Saturday 2 July 2016

Curious week...

...but not without its pleasant episodes.  We had apéritifs at the Coopers' in Mèze on Tuesday, before heading out to lunch at a local hostelry.  Would you ever have thought of cod crumble? If not, do so, and if you can cook it with the perfection we encountered at L'Oscarine (no web site yet), you're in line for a couple of toques.  We got to meet for the first time Patricia and Martin's granddaughters Eléonore and Tessa, who are home in France after a couple of years in Djibouti, where their parents have been teaching.  Next stop: Perpignan, which is about as exotic as it gets in metropolitan France!

If it were not tragic, it would make for great farce.  The leading lights all scrambling back from their dishonest campaign rhetoric, J0hns0n showing all the signs of thinking 'Oh shit: surely they can't have voted to leave?'.  Given that his motivation for leading the campaign was to wrest the leadership from a weak, lacklustre PM, his withdrawal from the leadership contest when he realised there was a difficult job to do shows just what he is made of.  Wind and piss - at best.  As for G0v3, the most that can be said of him is that he has spared us J0hns0n.  Across the floor, the leader seems just as set on dismantling his party, which used to be mine.  Regulars will recall my musings on the philosophy essay title 'Why do we value a democracy?', to which our tutor group responded more or less unanimously: 'search me, guv!'.  Mr Freedland's article in today's Grauniad is unusually but appropriately outspoken. As I said on forwarding it to my MP, borrowing a common line used by senior judicial wingers, 'I agree, and there is nothing I can usefully add'

Well, to restore a sense of proportion, I should report that the countryside is looking wonderful at the moment.  The wild flowers by the roadside are lovely - travellers' joy, scabious, dianthus and many other beautiful subjects that I have yet to look up (where did I leave the book?).  I got us lost yesterday on the way to lunch in Leucate, hence a detour through Embres et Castelmaure, and we were rewarded with a fine display of morning glory climbing up a wall and twining across the telephone wire.

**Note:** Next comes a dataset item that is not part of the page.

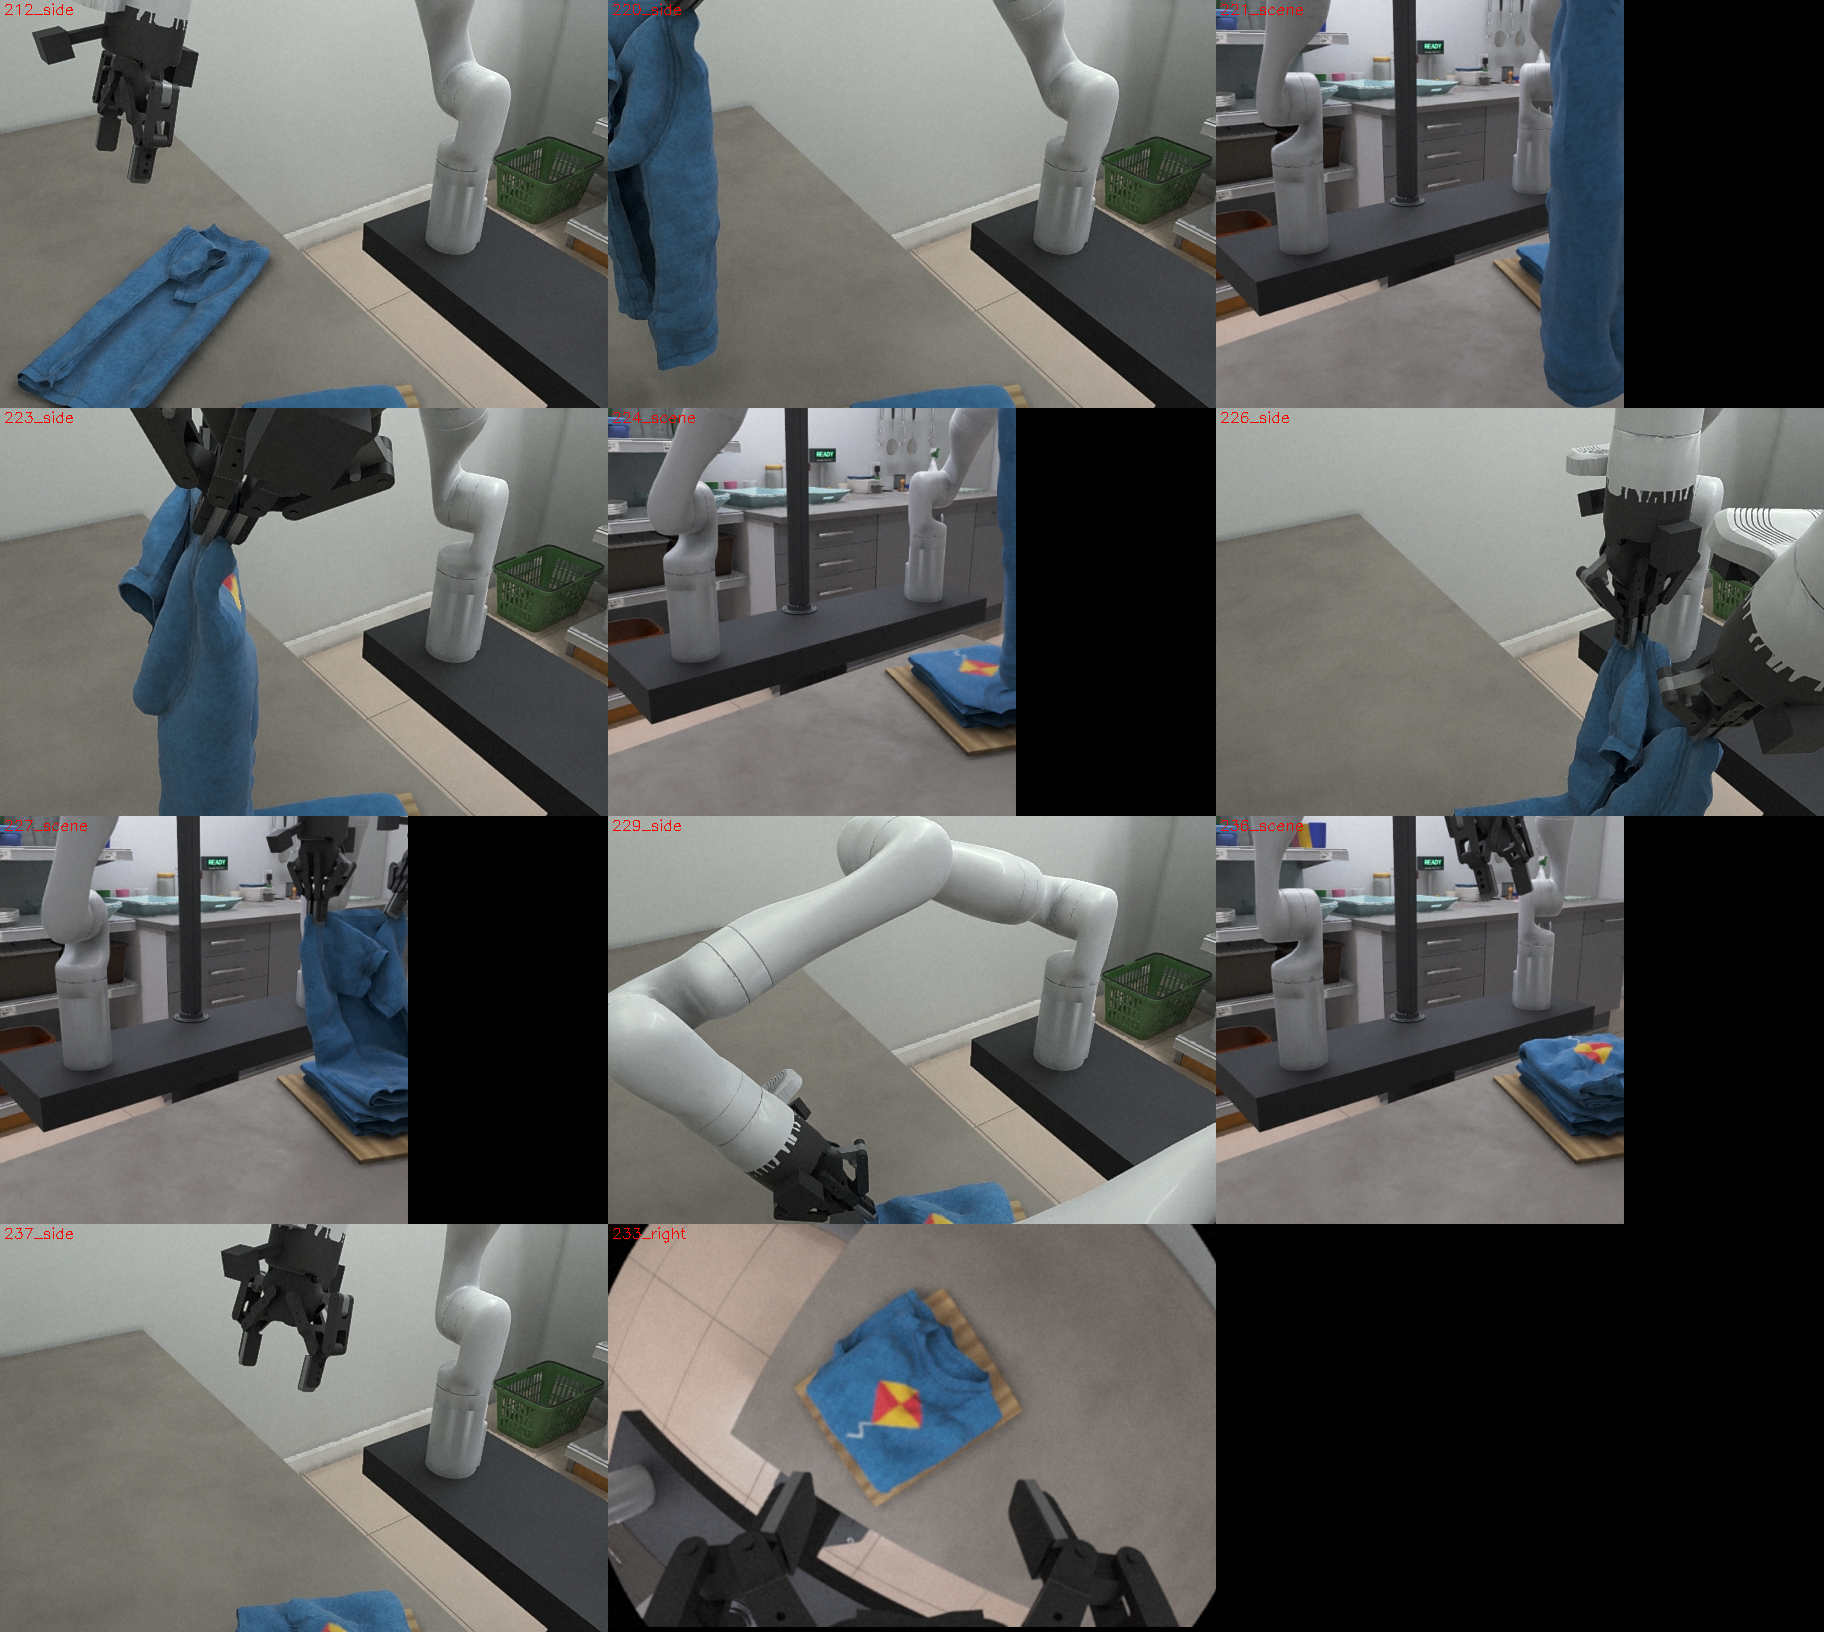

As I write, an army of volunteers is setting up the Halle for the piano festival.  Not a lot I can do given my current crippledom.  The most enormous percussion section is being set up: I thought the Bartok piece only involved two pianos and timpani!  Watch this space.  Tomorrow, we become theatrical landlords for a few nights, and shall be collecting the delightful Yshani from the airport, as well as the front of house man, Martin, from the railway station.  The next few days ought to lift the depression a bit, eh?